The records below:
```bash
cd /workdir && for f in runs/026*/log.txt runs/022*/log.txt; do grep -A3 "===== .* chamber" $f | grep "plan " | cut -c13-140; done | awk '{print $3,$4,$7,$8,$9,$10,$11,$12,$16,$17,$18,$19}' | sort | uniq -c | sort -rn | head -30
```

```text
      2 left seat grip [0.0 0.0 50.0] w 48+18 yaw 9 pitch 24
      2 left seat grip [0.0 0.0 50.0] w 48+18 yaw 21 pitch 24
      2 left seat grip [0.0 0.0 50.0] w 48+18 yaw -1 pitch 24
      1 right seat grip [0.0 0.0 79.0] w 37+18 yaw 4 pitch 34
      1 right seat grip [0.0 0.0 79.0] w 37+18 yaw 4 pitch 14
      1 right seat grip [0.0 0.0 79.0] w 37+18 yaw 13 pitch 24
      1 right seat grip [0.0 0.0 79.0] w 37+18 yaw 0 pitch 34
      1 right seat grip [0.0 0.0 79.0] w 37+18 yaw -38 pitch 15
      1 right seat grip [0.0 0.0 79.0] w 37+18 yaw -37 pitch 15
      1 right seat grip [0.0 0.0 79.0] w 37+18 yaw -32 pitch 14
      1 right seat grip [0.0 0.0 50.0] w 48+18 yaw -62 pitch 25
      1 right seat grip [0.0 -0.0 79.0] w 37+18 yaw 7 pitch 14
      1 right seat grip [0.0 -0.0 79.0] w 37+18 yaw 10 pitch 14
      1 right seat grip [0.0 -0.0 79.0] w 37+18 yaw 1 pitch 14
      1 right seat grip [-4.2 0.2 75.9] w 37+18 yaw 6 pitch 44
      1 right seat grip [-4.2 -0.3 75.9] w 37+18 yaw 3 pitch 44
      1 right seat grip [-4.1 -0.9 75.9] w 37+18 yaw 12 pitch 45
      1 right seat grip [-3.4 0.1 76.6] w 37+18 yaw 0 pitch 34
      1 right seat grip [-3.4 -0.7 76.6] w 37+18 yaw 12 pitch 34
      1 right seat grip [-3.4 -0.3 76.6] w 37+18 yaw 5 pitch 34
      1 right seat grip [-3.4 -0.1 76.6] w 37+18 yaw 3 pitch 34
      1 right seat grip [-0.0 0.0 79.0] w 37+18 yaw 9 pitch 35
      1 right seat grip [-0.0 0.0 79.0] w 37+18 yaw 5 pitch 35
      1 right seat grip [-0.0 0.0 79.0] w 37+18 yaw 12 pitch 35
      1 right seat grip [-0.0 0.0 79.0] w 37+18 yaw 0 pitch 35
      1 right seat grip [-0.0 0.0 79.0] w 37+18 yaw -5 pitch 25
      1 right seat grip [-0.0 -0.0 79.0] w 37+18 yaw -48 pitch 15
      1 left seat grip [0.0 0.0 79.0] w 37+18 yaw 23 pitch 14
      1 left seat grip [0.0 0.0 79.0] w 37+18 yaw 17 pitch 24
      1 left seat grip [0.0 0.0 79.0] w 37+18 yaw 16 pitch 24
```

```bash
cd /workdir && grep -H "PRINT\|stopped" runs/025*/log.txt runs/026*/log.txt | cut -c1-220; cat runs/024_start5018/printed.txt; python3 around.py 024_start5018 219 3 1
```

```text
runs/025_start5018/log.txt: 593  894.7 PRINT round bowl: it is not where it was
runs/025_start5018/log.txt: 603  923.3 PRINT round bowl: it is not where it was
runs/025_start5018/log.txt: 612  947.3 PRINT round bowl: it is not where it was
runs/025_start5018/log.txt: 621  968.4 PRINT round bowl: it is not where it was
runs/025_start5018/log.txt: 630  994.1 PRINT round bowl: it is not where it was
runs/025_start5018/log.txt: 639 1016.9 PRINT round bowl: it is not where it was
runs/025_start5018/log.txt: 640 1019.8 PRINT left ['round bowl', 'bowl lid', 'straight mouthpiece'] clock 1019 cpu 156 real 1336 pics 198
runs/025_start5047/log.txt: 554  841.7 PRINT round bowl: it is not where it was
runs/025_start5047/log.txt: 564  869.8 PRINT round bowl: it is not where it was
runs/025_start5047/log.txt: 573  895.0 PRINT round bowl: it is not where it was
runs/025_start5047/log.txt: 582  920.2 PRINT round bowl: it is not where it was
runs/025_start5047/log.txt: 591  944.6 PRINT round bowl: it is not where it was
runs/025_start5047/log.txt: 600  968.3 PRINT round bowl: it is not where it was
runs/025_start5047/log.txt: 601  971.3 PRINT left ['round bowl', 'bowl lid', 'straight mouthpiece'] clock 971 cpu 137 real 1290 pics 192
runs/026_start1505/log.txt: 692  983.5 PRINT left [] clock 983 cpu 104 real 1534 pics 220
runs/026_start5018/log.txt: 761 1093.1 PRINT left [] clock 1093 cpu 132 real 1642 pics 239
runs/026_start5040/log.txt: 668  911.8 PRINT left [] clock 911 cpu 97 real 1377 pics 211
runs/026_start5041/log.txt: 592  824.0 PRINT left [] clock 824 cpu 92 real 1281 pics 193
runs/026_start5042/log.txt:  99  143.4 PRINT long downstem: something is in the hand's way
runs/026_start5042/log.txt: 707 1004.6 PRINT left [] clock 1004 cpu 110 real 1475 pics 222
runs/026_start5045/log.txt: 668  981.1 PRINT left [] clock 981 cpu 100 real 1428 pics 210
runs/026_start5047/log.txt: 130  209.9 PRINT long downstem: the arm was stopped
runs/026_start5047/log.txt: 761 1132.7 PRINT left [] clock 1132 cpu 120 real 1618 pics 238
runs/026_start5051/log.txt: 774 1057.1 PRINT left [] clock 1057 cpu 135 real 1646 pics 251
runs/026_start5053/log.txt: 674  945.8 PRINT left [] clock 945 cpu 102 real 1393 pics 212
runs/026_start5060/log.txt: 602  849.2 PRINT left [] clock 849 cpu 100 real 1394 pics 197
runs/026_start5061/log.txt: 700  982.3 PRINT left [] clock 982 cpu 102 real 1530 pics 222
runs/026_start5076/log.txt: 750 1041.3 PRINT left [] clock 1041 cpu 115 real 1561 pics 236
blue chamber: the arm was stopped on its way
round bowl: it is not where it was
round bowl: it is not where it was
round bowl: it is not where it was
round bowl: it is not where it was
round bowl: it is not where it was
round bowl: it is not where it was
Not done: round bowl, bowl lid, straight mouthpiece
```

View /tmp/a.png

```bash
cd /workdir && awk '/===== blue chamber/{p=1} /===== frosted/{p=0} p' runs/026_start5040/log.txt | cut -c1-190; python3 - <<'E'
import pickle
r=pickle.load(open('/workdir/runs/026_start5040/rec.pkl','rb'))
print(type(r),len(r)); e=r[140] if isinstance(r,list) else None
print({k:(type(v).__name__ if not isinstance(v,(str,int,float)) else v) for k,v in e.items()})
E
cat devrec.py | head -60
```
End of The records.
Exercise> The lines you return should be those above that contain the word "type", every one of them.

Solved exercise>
print(type(r),len(r)); e=r[140] if isinstance(r,list) else None
print({k:(type(v).__name__ if not isinstance(v,(str,int,float)) else v) for k,v in e.items()})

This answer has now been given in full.